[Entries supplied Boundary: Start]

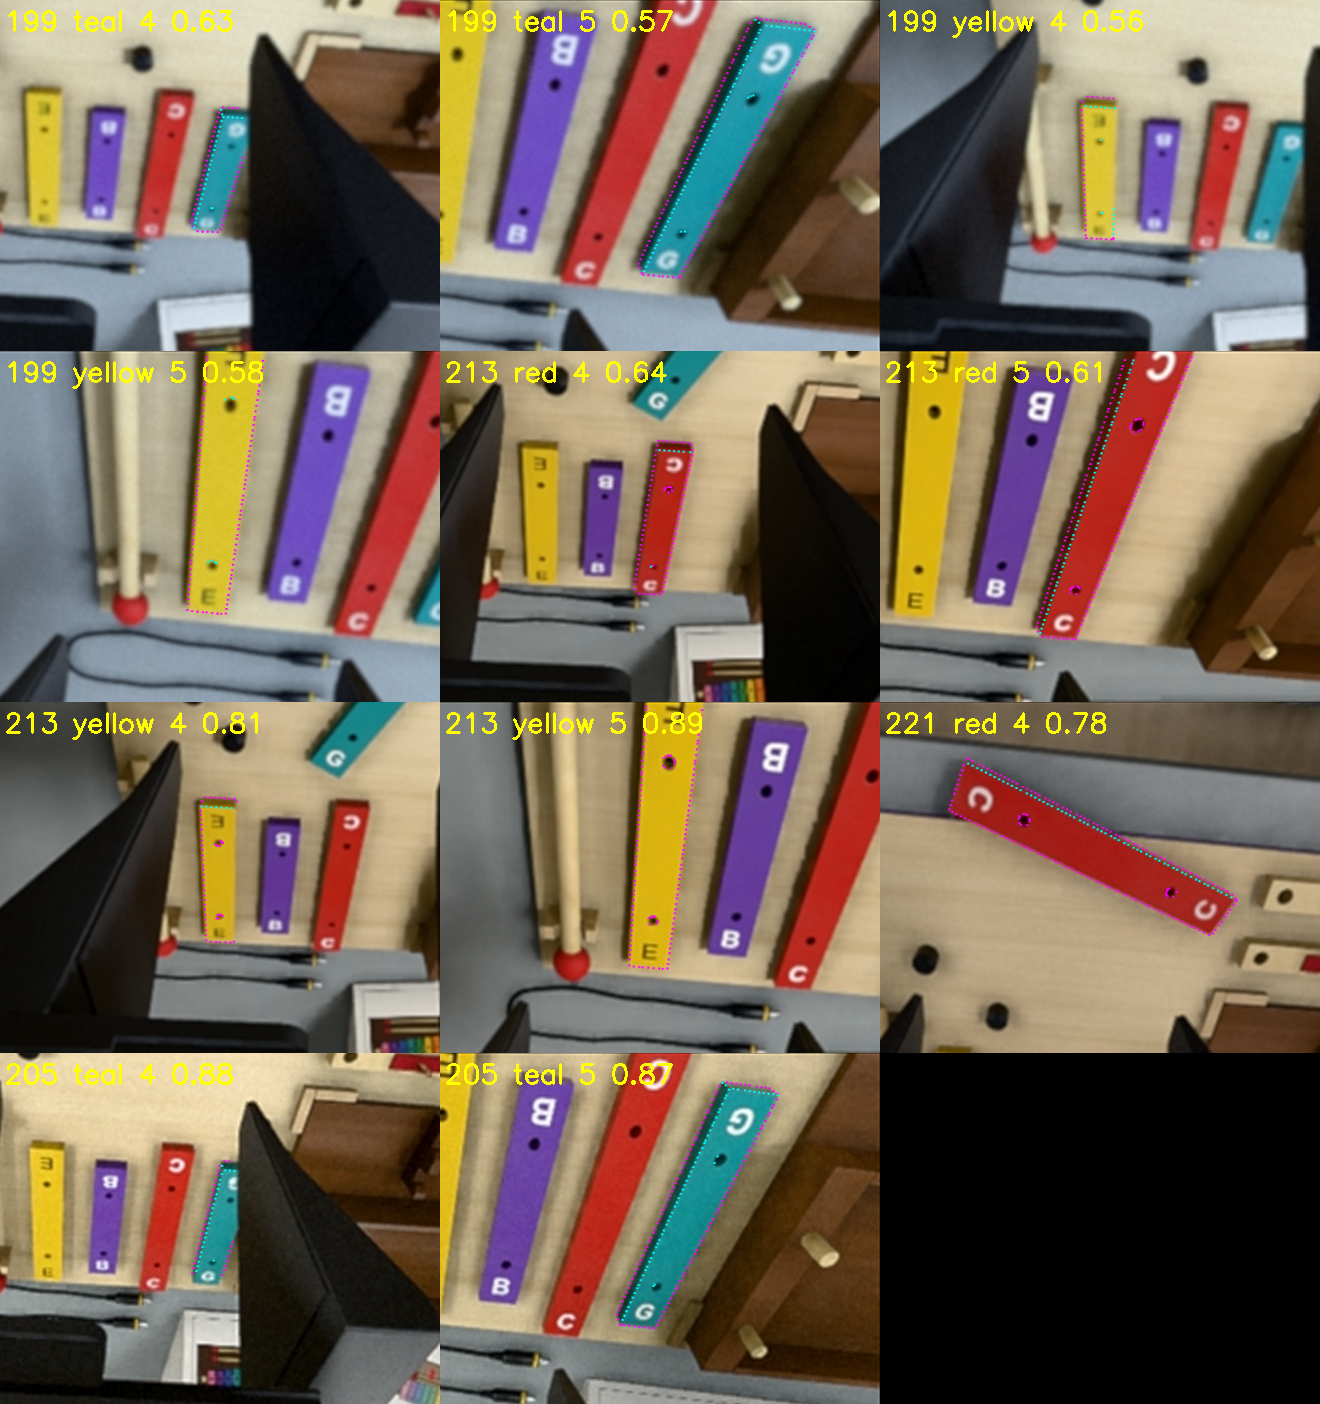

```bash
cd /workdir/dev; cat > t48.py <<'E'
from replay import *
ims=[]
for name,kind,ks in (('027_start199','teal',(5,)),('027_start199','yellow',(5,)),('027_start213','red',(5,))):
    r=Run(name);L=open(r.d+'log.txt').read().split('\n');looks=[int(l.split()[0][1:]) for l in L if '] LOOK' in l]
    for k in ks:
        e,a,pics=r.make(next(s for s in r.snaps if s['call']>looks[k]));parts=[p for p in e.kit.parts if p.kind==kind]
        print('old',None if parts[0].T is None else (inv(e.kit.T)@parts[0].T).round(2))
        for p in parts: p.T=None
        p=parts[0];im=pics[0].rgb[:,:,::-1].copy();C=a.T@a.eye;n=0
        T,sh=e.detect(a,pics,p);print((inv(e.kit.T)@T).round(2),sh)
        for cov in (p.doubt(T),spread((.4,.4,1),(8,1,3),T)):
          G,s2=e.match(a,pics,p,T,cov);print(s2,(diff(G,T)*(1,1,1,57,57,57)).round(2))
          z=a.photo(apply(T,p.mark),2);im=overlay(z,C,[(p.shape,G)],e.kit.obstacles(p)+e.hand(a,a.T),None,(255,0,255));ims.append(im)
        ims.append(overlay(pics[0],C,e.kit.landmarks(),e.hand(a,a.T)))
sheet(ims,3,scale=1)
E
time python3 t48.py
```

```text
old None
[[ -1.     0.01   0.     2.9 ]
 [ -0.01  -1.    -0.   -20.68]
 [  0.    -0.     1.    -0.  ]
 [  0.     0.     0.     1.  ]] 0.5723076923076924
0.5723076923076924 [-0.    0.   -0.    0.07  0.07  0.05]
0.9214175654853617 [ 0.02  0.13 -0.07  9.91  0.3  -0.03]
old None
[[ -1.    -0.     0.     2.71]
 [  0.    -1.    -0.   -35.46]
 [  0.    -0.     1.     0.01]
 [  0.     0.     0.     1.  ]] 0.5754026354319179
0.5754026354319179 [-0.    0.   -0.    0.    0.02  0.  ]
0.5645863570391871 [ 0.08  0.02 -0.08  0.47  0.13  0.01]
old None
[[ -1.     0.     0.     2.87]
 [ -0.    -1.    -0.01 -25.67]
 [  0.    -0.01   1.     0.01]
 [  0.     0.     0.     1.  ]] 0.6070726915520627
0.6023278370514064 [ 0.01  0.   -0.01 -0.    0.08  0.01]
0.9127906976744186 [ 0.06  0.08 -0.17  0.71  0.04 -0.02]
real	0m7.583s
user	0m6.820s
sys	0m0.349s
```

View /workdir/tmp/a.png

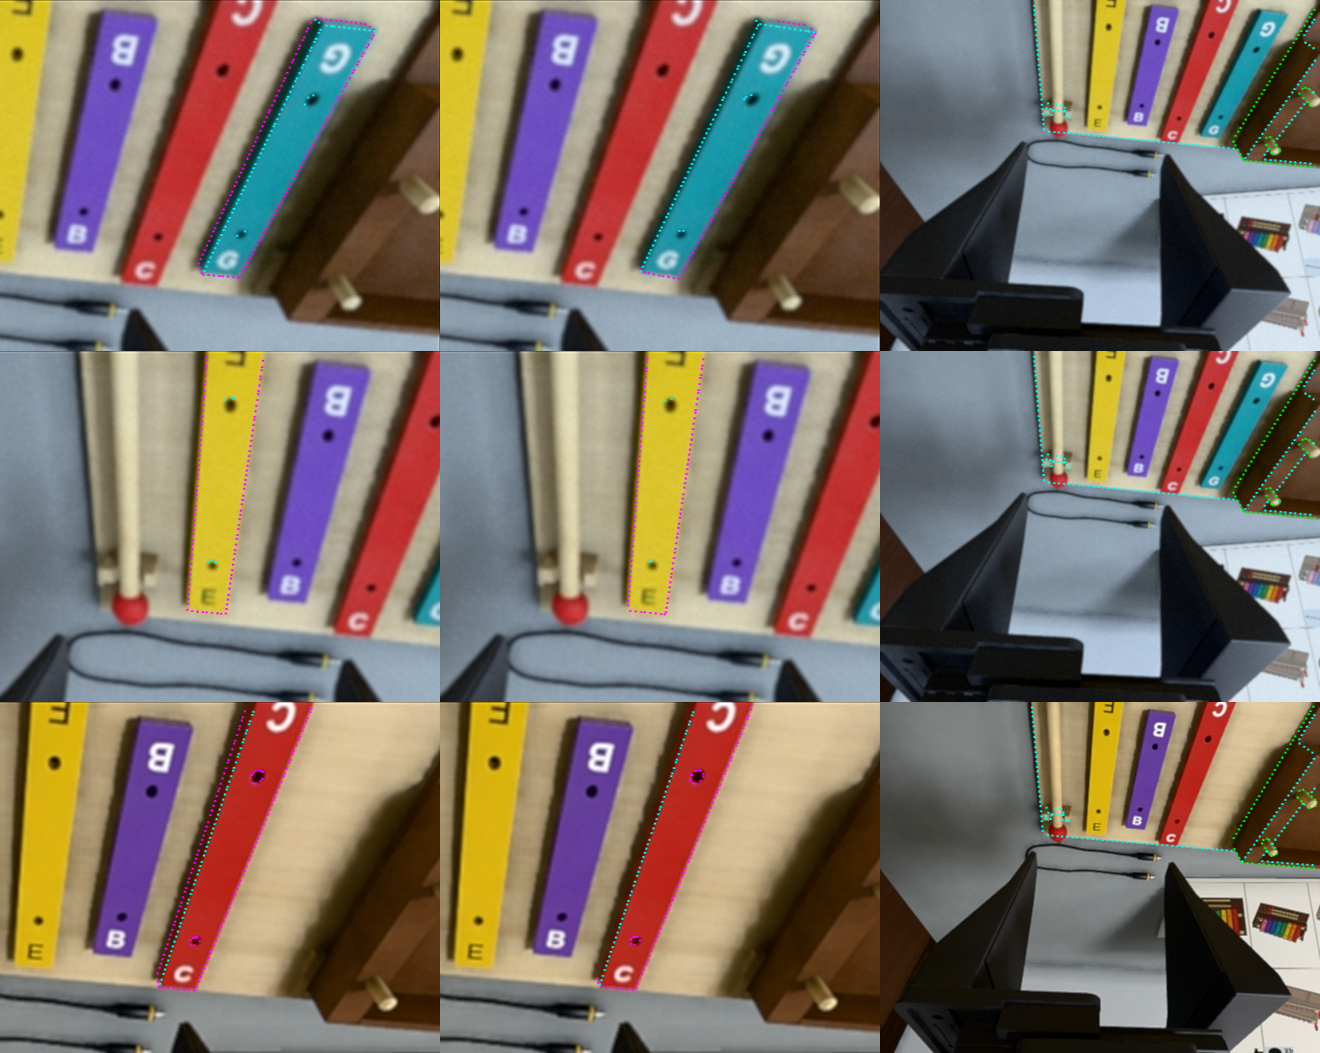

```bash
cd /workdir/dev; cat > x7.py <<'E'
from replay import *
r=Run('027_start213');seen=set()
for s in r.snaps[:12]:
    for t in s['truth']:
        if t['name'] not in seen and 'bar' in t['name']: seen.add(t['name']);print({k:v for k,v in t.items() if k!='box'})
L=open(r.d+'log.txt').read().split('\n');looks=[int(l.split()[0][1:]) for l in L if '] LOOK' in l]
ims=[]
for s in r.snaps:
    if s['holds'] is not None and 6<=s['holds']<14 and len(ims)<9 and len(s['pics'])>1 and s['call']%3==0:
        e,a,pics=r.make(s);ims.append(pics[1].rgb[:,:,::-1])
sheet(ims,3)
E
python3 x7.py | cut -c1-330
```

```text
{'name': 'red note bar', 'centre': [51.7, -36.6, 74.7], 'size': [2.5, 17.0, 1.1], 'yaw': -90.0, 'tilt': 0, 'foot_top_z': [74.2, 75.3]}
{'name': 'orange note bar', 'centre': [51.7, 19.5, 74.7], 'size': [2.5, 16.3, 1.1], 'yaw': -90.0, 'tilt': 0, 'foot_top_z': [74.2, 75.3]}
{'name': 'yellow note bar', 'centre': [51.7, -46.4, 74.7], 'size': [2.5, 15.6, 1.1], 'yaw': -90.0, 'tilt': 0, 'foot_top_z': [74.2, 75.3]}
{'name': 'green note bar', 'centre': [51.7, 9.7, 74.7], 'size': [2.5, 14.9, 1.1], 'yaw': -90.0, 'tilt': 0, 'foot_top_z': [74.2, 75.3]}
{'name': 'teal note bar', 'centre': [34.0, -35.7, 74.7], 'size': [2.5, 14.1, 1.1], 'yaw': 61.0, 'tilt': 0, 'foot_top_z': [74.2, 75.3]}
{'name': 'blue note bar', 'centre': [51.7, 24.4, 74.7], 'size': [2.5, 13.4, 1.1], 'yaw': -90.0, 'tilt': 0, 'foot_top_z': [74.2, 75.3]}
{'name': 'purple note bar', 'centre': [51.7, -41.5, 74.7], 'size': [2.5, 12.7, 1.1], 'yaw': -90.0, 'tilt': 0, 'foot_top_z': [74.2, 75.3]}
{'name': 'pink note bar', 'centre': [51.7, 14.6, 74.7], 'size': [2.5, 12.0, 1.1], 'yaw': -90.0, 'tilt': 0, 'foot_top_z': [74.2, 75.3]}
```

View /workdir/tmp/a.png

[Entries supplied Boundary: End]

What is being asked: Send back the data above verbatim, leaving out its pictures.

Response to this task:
```bash
cd /workdir/dev; cat > t48.py <<'E'
from replay import *
ims=[]
for name,kind,ks in (('027_start199','teal',(5,)),('027_start199','yellow',(5,)),('027_start213','red',(5,))):
    r=Run(name);L=open(r.d+'log.txt').read().split('\n');looks=[int(l.split()[0][1:]) for l in L if '] LOOK' in l]
    for k in ks:
        e,a,pics=r.make(next(s for s in r.snaps if s['call']>looks[k]));parts=[p for p in e.kit.parts if p.kind==kind]
        print('old',None if parts[0].T is None else (inv(e.kit.T)@parts[0].T).round(2))
        for p in parts: p.T=None
        p=parts[0];im=pics[0].rgb[:,:,::-1].copy();C=a.T@a.eye;n=0
        T,sh=e.detect(a,pics,p);print((inv(e.kit.T)@T).round(2),sh)
        for cov in (p.doubt(T),spread((.4,.4,1),(8,1,3),T)):
          G,s2=e.match(a,pics,p,T,cov);print(s2,(diff(G,T)*(1,1,1,57,57,57)).round(2))
          z=a.photo(apply(T,p.mark),2);im=overlay(z,C,[(p.shape,G)],e.kit.obstacles(p)+e.hand(a,a.T),None,(255,0,255));ims.append(im)
        ims.append(overlay(pics[0],C,e.kit.landmarks(),e.hand(a,a.T)))
sheet(ims,3,scale=1)
E
time python3 t48.py
```

```text
old None
[[ -1.     0.01   0.     2.9 ]
 [ -0.01  -1.    -0.   -20.68]
 [  0.    -0.     1.    -0.  ]
 [  0.     0.     0.     1.  ]] 0.5723076923076924
0.5723076923076924 [-0.    0.   -0.    0.07  0.07  0.05]
0.9214175654853617 [ 0.02  0.13 -0.07  9.91  0.3  -0.03]
old None
[[ -1.    -0.     0.     2.71]
 [  0.    -1.    -0.   -35.46]
 [  0.    -0.     1.     0.01]
 [  0.     0.     0.     1.  ]] 0.5754026354319179
0.5754026354319179 [-0.    0.   -0.    0.    0.02  0.  ]
0.5645863570391871 [ 0.08  0.02 -0.08  0.47  0.13  0.01]
old None
[[ -1.     0.     0.     2.87]
 [ -0.    -1.    -0.01 -25.67]
 [  0.    -0.01   1.     0.01]
 [  0.     0.     0.     1.  ]] 0.6070726915520627
0.6023278370514064 [ 0.01  0.   -0.01 -0.    0.08  0.01]
0.9127906976744186 [ 0.06  0.08 -0.17  0.71  0.04 -0.02]
real	0m7.583s
user	0m6.820s
sys	0m0.349s
```

View /workdir/tmp/a.png


```bash
cd /workdir/dev; cat > x7.py <<'E'
from replay import *
r=Run('027_start213');seen=set()
for s in r.snaps[:12]:
    for t in s['truth']:
        if t['name'] not in seen and 'bar' in t['name']: seen.add(t['name']);print({k:v for k,v in t.items() if k!='box'})
L=open(r.d+'log.txt').read().split('\n');looks=[int(l.split()[0][1:]) for l in L if '] LOOK' in l]
ims=[]
for s in r.snaps:
    if s['holds'] is not None and 6<=s['holds']<14 and len(ims)<9 and len(s['pics'])>1 and s['call']%3==0:
        e,a,pics=r.make(s);ims.append(pics[1].rgb[:,:,::-1])
sheet(ims,3)
E
python3 x7.py | cut -c1-330
```

```text
{'name': 'red note bar', 'centre': [51.7, -36.6, 74.7], 'size': [2.5, 17.0, 1.1], 'yaw': -90.0, 'tilt': 0, 'foot_top_z': [74.2, 75.3]}
{'name': 'orange note bar', 'centre': [51.7, 19.5, 74.7], 'size': [2.5, 16.3, 1.1], 'yaw': -90.0, 'tilt': 0, 'foot_top_z': [74.2, 75.3]}
{'name': 'yellow note bar', 'centre': [51.7, -46.4, 74.7], 'size': [2.5, 15.6, 1.1], 'yaw': -90.0, 'tilt': 0, 'foot_top_z': [74.2, 75.3]}
{'name': 'green note bar', 'centre': [51.7, 9.7, 74.7], 'size': [2.5, 14.9, 1.1], 'yaw': -90.0, 'tilt': 0, 'foot_top_z': [74.2, 75.3]}
{'name': 'teal note bar', 'centre': [34.0, -35.7, 74.7], 'size': [2.5, 14.1, 1.1], 'yaw': 61.0, 'tilt': 0, 'foot_top_z': [74.2, 75.3]}
{'name': 'blue note bar', 'centre': [51.7, 24.4, 74.7], 'size': [2.5, 13.4, 1.1], 'yaw': -90.0, 'tilt': 0, 'foot_top_z': [74.2, 75.3]}
{'name': 'purple note bar', 'centre': [51.7, -41.5, 74.7], 'size': [2.5, 12.7, 1.1], 'yaw': -90.0, 'tilt': 0, 'foot_top_z': [74.2, 75.3]}
{'name': 'pink note bar', 'centre': [51.7, 14.6, 74.7], 'size': [2.5, 12.0, 1.1], 'yaw': -90.0, 'tilt': 0, 'foot_top_z': [74.2, 75.3]}
```

View /workdir/tmp/a.png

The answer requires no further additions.